1.7 Metodologi Penelitian
Penelitian yang dilakukan bersifat eksperimen laboratorium. Minyak kelapa sawit
(RBD Palm Olein) mengalami proses transesterifikasi dengan metanol membentuk
metil ester asam lemak minyak kelapa sawit yang kemudian dianalisa dengan FT-IR
Universitas Sumatera Utara
dan diuji bilangan iodinnya. Metil ester asam lemak minyak kelapa sawit selanjutnya
diozonolisis dengan menggunakan ozonator selama 20 jam dimana hasilnya direduksi
dengan serbuk Zn dan asam asetat encer sambil diaduk hingga merata. Campuran
disaring untuk memisahkan serbuk Zn, kemudian ditambahkan akuades dan didestilasi
vakum untuk memisahkan asam perasetat. Aldehida turunan dari metil ester asam
lemak minyak kelapa sawit yang diperoleh diuji dengan pereaksi Fehling dan Tollens
yang dilanjutkan dengan analisa FT-IR, uji bilangan iodin dan uji efisiensi inhibitor
korosi. Kemudian aldehida tersebut dipisahkan menjadi dua bagian. Bagian pertama
direaksikan dengan anilina dengan cara direfluks selama 4 jam dalam pelarut toluena.

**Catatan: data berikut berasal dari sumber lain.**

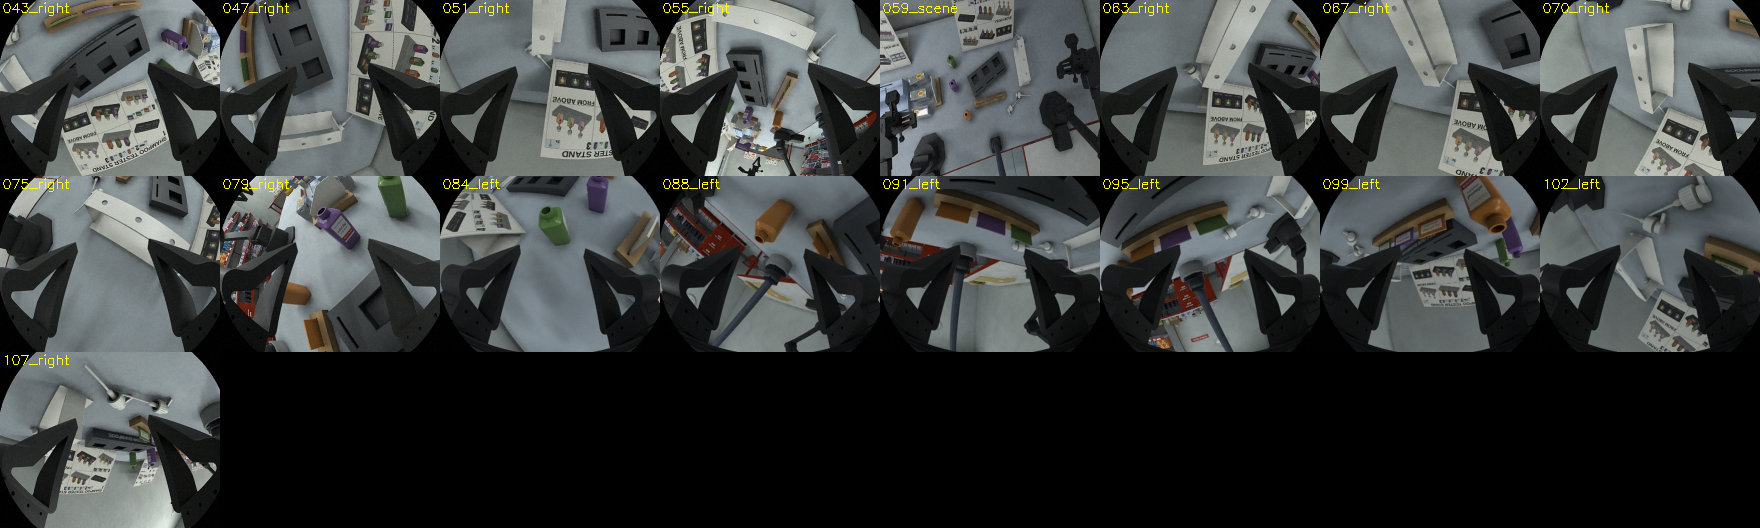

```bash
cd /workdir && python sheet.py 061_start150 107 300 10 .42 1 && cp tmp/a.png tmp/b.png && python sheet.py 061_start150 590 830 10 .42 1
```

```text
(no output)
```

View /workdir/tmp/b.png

Hasilnya kemudian didestilasi vakum untuk menguapkan sisa anilina dan pelarut
toluena sehingga diperoleh Basa Schiff I. Bagian kedua direaksikan dengan
fenilhidrazin dengan cara direfluks selama 4 jam dalam pelarut toluena. Hasilnya
kemudian didestilasi vakum untuk menguapkan sisa fenilhidrazin dan pelarut toluena
sehingga diperoleh Basa Schiff II. Kedua jenis Basa Schiff tersebut kemudian
dianalisa dengan FT-IR, diuji dengan KLT, diuji bilangan iodin, diuji aktivitas
antibakterinya terhadap bakteri Staphylococcus aureus dan Escherichia coli dan diuji
efisiensi inhibitor korosinya terhadap logam seng dalam media HCl 0,1 N.